The capital of disobedience
But it was in the first Intifada, which started in December of 1987, that resistance to the occupation in Jerusalem, as in the rest of Palestine, became popular and mass-led. The General Unified Command of the Intifada, the committee that planned the general strikes, demonstrations, and wrote the communiqués that led the popular actions, operated from Jerusalem, in clandestinity. For six years, Palestinians in the west Bank and Gaza lived in complete civil disobedience, defying the occupation’s authority in every aspect of their daily life. Palestine as a political, cohesive entity, on Palestinian soil, was born in revolt, and Jeruusalem was its center. Its capital.
Since then, popular opposition to the occupation’s power in Jerusalem never stopped. Even after the Oslo accords, which moved the epicenter of Palestinian political life to Gaza, and then to Ramallah, Jerusalem remained the focal point of confrontation with occupation. In 1996, the occupation authorities started the opening of a tunnel underneath Al Aqsa mosque, which sparked mass protests in the city, later to spread in all of the Palestinian territory. Even members of the Palestinian authority’s police took part in the clashes. And it was in Al Aqsa compound, in September of 2000, that the second Palestinian Intifada began, precisely after negotiations between the PLO and the state of Israel failed, particularly because Israelis refused any kind of Palestinian sovereignty in the holy city.

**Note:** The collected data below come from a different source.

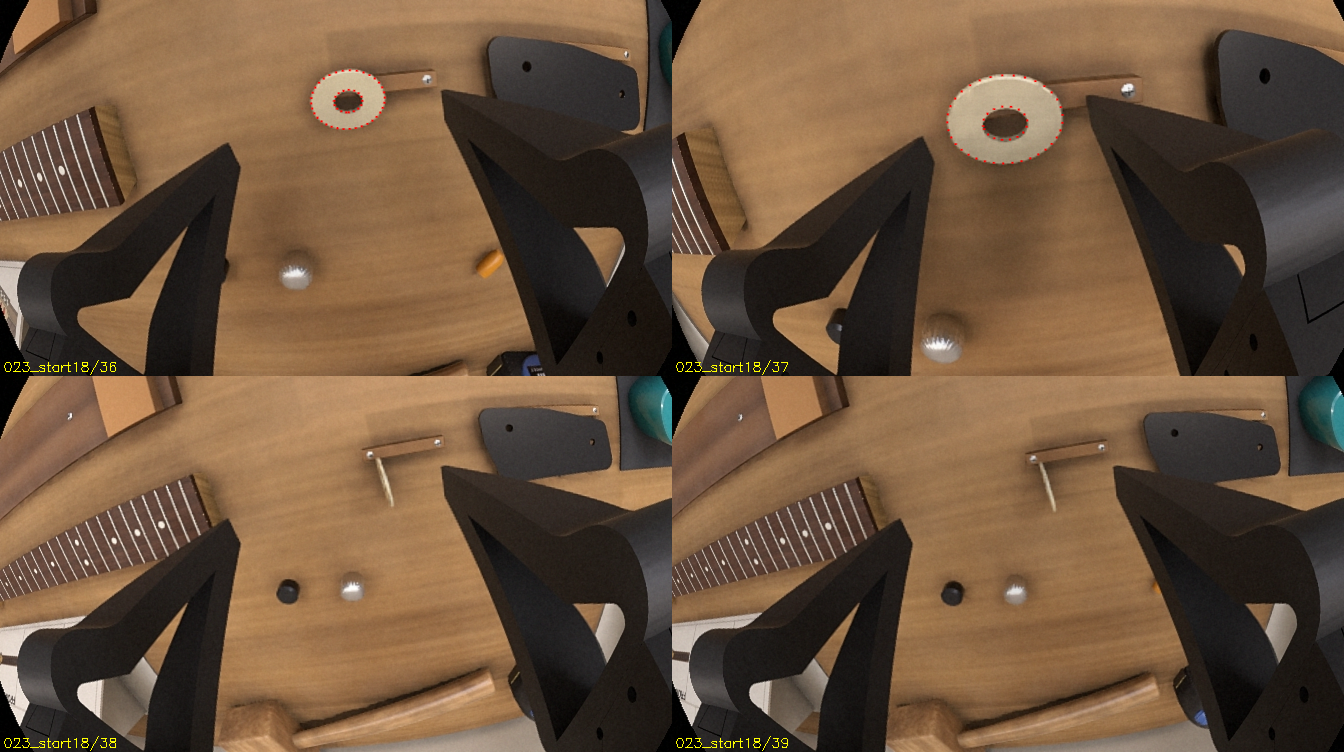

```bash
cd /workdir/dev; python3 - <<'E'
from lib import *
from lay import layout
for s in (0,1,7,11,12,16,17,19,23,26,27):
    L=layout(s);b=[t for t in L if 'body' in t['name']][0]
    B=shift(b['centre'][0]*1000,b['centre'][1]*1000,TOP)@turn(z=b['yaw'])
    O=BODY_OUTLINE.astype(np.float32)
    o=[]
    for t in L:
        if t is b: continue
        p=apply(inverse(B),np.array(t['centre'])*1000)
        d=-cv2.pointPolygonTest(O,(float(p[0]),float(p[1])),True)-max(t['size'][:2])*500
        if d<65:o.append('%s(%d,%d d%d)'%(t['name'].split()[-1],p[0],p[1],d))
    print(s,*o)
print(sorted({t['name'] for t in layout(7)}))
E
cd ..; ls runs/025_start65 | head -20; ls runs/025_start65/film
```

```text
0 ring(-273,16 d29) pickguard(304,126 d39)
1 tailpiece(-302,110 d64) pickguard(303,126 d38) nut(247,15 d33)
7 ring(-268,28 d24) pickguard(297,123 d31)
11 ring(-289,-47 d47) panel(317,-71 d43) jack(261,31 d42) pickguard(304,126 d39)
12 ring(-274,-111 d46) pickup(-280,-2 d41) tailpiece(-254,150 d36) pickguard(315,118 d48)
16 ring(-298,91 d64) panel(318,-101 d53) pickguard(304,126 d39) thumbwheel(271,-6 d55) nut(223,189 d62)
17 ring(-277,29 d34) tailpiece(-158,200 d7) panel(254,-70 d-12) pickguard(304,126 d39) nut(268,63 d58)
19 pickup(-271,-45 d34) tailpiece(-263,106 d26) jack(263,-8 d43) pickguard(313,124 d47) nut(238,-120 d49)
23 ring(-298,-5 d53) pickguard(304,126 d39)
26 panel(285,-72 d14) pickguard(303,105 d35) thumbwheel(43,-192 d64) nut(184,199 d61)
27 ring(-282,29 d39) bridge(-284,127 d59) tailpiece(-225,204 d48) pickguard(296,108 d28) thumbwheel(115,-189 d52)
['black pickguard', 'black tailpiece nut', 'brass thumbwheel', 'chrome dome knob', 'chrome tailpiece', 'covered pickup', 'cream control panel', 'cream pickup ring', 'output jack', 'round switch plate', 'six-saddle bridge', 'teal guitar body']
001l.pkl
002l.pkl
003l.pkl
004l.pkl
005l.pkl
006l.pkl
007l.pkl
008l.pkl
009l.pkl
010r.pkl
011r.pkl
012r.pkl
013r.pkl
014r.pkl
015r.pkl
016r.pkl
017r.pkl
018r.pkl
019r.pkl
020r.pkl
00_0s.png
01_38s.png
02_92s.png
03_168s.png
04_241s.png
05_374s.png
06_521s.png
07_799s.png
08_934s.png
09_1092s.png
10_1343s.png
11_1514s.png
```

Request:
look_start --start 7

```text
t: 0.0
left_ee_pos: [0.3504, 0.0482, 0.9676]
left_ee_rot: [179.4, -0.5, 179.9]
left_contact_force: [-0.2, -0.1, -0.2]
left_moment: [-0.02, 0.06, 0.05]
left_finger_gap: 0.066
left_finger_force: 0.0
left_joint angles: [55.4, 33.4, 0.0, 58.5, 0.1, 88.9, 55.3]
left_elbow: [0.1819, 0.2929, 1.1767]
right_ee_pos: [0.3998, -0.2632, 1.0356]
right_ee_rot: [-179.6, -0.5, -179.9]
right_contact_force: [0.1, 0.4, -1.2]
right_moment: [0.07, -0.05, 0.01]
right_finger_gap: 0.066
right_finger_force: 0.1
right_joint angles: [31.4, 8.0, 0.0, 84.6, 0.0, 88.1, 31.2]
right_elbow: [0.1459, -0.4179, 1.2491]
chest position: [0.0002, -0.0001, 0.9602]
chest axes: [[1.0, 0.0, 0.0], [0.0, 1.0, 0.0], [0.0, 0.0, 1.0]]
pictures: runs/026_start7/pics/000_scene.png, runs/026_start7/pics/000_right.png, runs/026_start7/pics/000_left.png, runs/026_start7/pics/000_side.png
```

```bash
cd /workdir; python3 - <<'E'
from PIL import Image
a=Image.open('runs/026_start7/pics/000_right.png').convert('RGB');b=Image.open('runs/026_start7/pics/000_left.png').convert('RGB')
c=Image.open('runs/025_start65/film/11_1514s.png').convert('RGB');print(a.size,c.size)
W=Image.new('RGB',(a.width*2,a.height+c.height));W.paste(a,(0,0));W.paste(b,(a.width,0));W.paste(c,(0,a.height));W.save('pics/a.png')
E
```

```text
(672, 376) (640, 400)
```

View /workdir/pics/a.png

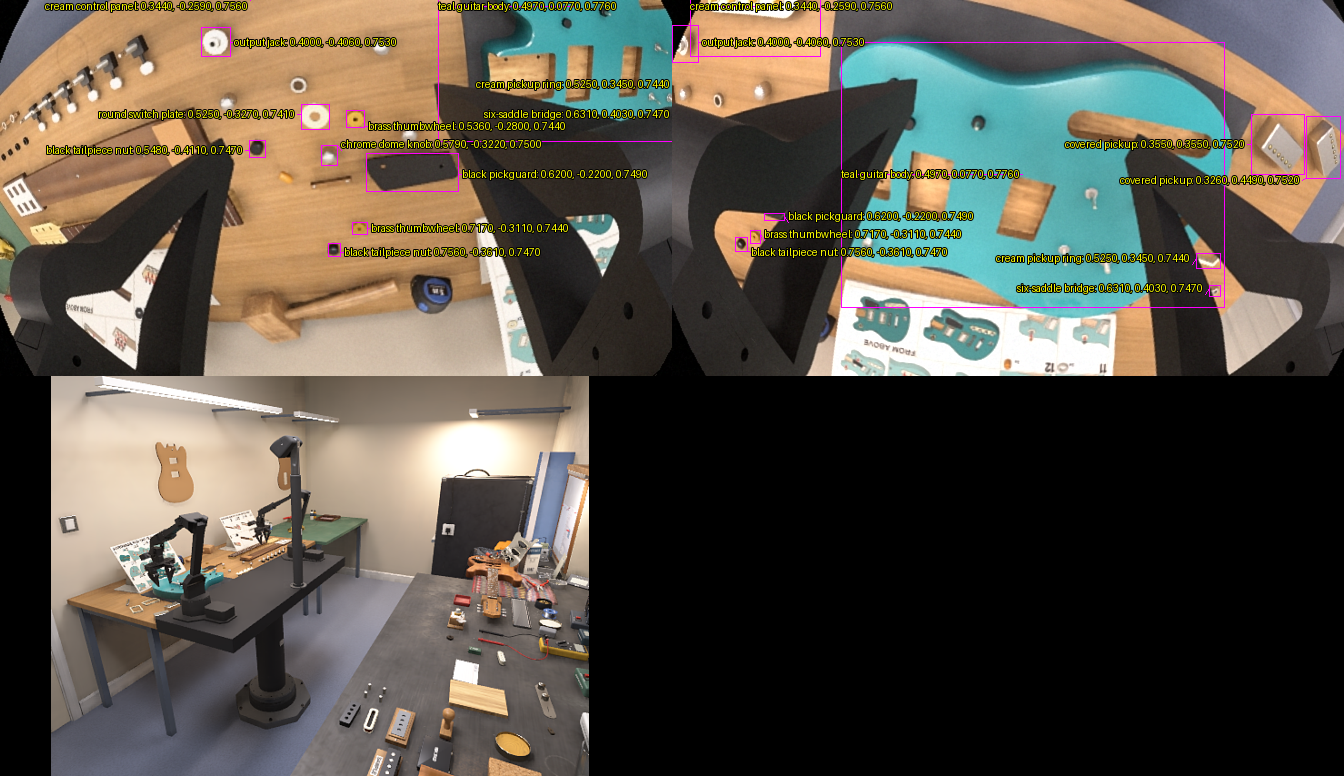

A youth that did not submit
A lot of changes have happened since the second Intifada ended, neary to decades ago. Jerusalem has effectively been removed from the negotiations table altogether by both Israel and the US, while Palestinian politicians are still trying to figure out a good reason for continuing to hold to the negotiations project. During these two decades, the occupation has accelerated settlements building in Jerusalem, as well as demolitions of Palestinian property. All while isolating Jerusalem from the rest of Palestine, both physically, through the separation wall, and politically, by repressing any attempt of Palestinian organizing in the city. Most of Palestinian civil institutions in Jerusalem have migrated to Ramallah under the pressure of repeated arrests, bans, and shut-downs by the occupation authorities.
It is in these circumstances that a young generation of Palestinians in Jerusalem has been leading the resistance in the streets . A generation that didn’t know the days of Fatima Birnawi or Bishop Capucci. A generation that is too young to remember the first Intifada. However, this generation is still confronted with military occupation, which has turned life in the city into a daily struggle for survival. It is a generation which the occupation has deprived from any means of living a regular life or even of planning a future, drawing them in poverty, turning their neighborhoods to a safe haven for drug-dealers, and organized crime.
This generation of Jerusalemite Palestinians grew up amidst demolitions, deportations, arbitrary, humiliating searches by the police, settler violence, and extrajudicial executions in the streets. It is a generation that has been forgotten by the big designers of the political status-quo, who debate over moving their embassies in Israel to Jerusalem, before or after receiving a full capitulation from the Palestinian leaders. But there is another side to the coin. Half a century after the occupation forces celebrated their six-days victory in the surroundings of Al Aqsa mosque, it is still confronted with massive resistance. Half a century after the world has accepted to depict Jerusalem on its maps as an Israeli city, in a constant hurry to declare the death of the Palestinian Jerusalem, this same world is remided by a generation of simple, angry Palestinian youngsters, that a living, milenia-old city can not be tamed. And that no matter how many times it is killed, Jerusalem will always rise, again.